The creature moved toward them, hindered by five brave souls who swung and jabbed their chairs at it in much the same way that lion tamers do not. With each swing, the monster retorted with a gurgling, grinding hiss.
Something out of that Book had to have been helpful, Isaac told his nervous system. They had collected bits and pieces of the foreign phrase. It was on the tip of Isaac’s tongue. How could he forget something that had been burned into his psyche the previous night?
Isaac recalled the hand gesture that had been drawn with the incantation, with some excitement. He repeated a clumsy approximation of it and managed to get the basics correct; Press each fingertip together to make a sphere, bend each pair of digits inward from the smallest to the thumb.
Nothing happened, but he was thrilled to make progress.

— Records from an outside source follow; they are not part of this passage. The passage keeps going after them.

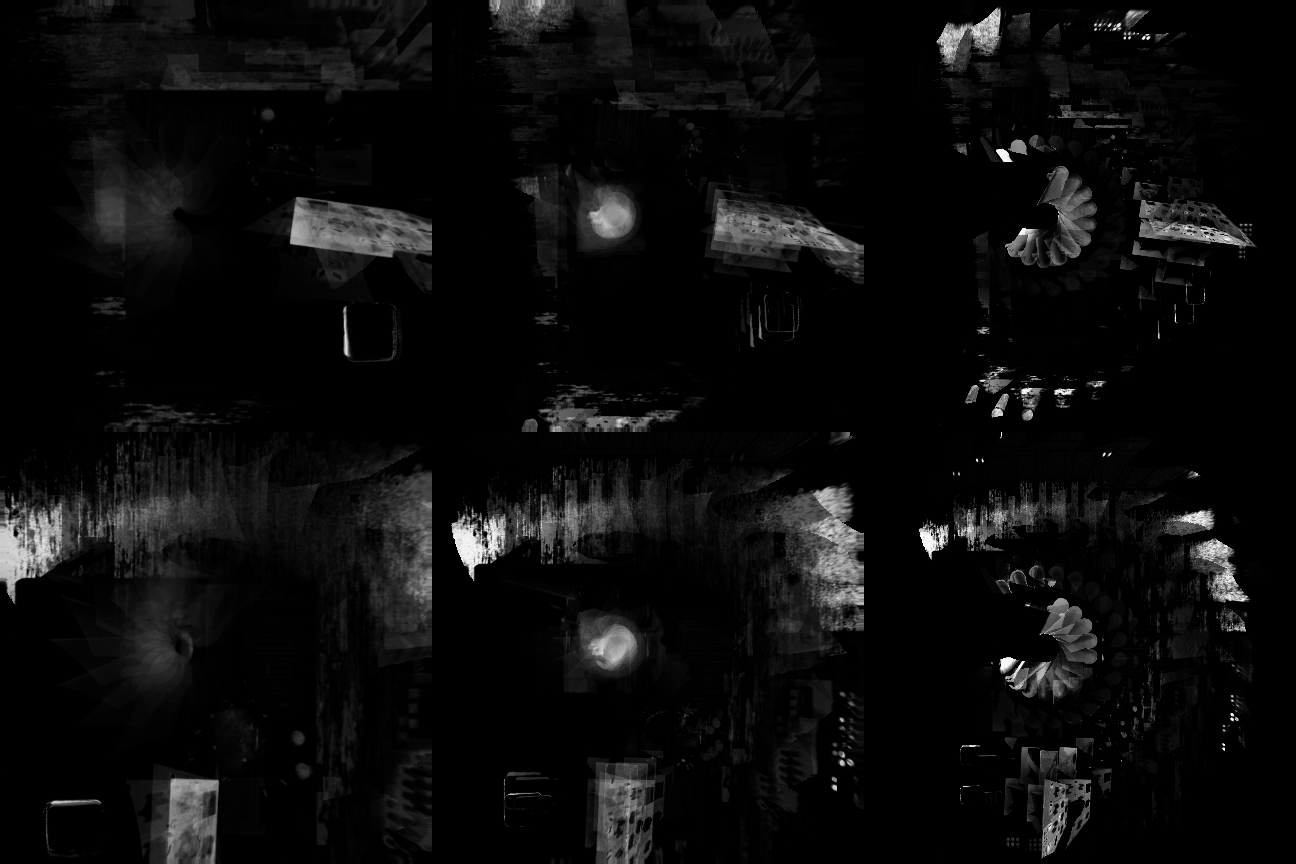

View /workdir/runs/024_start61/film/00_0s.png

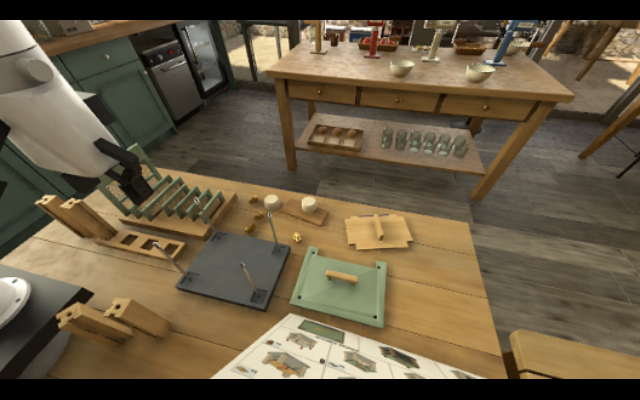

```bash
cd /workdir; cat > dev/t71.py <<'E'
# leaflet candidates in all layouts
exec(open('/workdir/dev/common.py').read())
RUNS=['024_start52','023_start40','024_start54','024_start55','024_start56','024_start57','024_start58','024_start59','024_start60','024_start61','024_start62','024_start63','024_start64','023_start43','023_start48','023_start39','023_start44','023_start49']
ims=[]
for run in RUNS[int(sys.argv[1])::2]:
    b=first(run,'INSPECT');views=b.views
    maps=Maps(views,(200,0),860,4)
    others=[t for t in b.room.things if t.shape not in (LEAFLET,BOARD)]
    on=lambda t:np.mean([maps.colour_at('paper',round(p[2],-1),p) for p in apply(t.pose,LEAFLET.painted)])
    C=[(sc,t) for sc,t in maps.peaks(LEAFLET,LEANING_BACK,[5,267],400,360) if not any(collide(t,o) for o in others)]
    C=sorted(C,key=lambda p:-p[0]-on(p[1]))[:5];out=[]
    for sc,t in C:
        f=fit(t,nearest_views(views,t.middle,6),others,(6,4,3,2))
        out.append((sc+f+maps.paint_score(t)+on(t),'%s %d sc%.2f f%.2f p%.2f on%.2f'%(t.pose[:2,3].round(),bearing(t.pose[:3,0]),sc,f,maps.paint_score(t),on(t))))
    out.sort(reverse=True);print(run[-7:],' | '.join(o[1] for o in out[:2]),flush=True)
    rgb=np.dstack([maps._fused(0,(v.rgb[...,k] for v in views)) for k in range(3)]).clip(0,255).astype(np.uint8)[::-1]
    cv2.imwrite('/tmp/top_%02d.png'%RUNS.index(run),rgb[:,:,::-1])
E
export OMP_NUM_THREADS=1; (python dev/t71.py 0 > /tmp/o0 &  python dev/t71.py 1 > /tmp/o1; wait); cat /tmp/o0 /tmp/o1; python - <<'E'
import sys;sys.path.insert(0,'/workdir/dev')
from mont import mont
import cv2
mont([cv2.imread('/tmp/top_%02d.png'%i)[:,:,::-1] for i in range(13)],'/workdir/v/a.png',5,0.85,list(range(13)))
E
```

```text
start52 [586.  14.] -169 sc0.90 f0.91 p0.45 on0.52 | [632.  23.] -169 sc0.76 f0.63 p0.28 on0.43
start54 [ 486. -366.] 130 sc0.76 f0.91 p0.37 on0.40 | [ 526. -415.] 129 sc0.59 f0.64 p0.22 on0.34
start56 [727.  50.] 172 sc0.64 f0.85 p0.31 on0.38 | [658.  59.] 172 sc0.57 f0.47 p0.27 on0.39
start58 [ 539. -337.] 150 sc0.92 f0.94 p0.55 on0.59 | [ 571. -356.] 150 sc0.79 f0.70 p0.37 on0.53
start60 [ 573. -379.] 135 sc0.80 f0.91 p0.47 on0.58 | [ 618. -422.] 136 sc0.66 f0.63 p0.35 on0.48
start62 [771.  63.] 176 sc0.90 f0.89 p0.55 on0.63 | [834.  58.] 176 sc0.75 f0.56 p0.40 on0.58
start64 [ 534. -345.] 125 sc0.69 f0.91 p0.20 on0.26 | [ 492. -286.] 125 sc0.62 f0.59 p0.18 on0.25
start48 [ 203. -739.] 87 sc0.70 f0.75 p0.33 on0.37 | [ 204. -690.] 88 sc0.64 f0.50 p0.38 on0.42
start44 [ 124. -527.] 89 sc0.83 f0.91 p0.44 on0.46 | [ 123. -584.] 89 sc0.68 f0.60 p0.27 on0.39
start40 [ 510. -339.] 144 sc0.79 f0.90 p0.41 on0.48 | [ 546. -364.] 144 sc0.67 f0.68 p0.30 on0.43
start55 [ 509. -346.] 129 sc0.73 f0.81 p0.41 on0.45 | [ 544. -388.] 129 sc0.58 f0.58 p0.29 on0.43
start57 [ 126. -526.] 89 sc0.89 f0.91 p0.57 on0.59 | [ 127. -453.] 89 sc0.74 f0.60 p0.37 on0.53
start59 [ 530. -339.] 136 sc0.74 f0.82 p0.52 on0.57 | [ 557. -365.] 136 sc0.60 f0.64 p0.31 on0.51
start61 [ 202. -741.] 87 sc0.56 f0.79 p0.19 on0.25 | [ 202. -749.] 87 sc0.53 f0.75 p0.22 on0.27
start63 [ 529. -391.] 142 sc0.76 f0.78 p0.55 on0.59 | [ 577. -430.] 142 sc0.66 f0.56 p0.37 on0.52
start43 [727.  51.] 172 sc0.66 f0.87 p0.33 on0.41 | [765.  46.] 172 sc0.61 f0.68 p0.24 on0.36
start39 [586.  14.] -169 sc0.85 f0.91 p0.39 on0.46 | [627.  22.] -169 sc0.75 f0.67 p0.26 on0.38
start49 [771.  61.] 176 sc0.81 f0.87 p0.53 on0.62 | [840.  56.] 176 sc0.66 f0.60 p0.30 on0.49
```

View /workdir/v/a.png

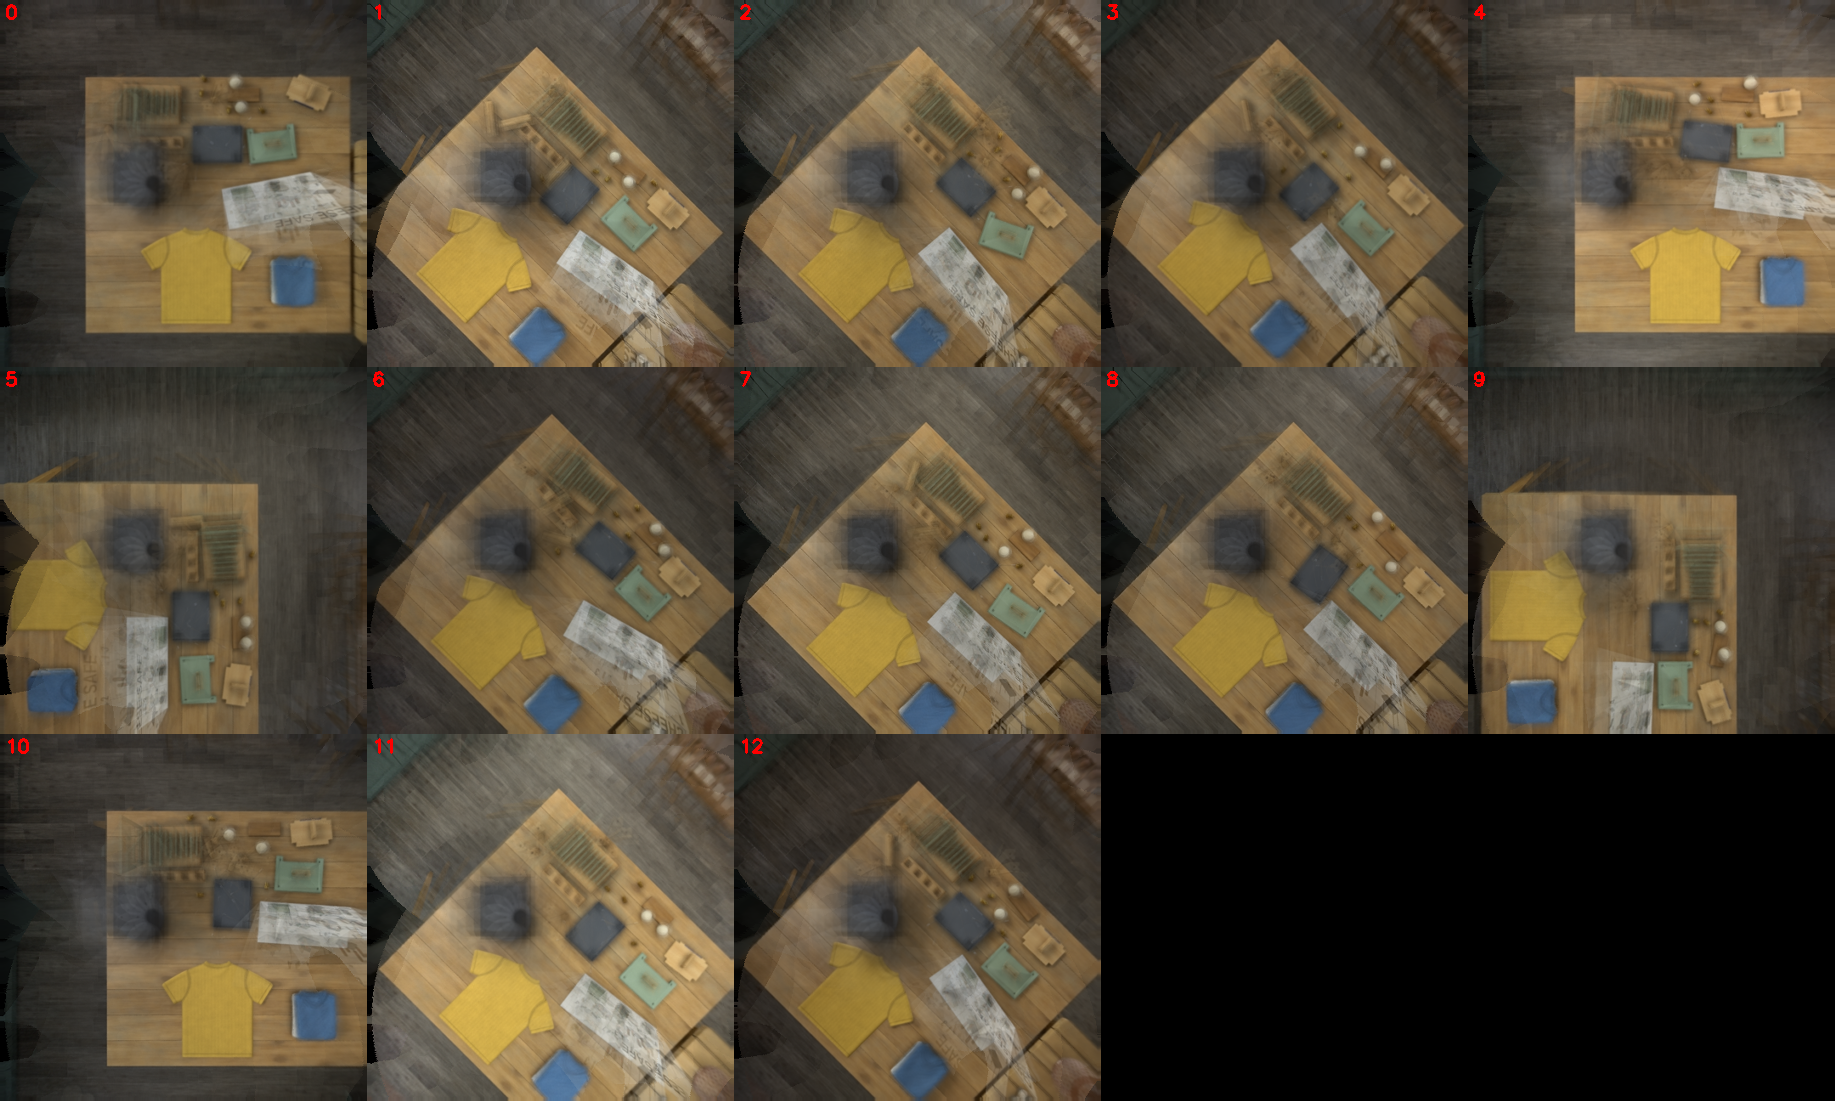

He tried the gesture again.
The demon-cat-lizard ripped a chair from someone’s hands, giving a repeat performance on the person’s heart. The remaining four clubbed the creature around the head and back with their chairs. It shot the forked end of its tail through one of their throats like a scorpion, blinding the third with a fresh spray of blood.
“Næ’…” Isaac said in an undertone as he frantically repeated the hand motions. He broke out in cold sweat as more people, some attempting to follow the example of their defenders, took horrendous claw swipes to their chests, limbs, and faces. Children screamed so harshly that Isaac’s ears could only interpret a wailing, modulated tone.
“Næ’…”
More screaming. More blood.
“Næ’chäb… äl’mæ?”
Isaac began to lose hope. The words weren’t coming to him. People were dying in front of his eyes. He looked at the ancient sheet of paper he had taken from the broken display.
Was this old Book worth it? Isaac thought to himself. Panic and Rage began to argue whether or not this had indeed been worth it, but Isaac tuned them out. He could feel the page pulling him, as its siblings did. Isaac knew he needed to be here.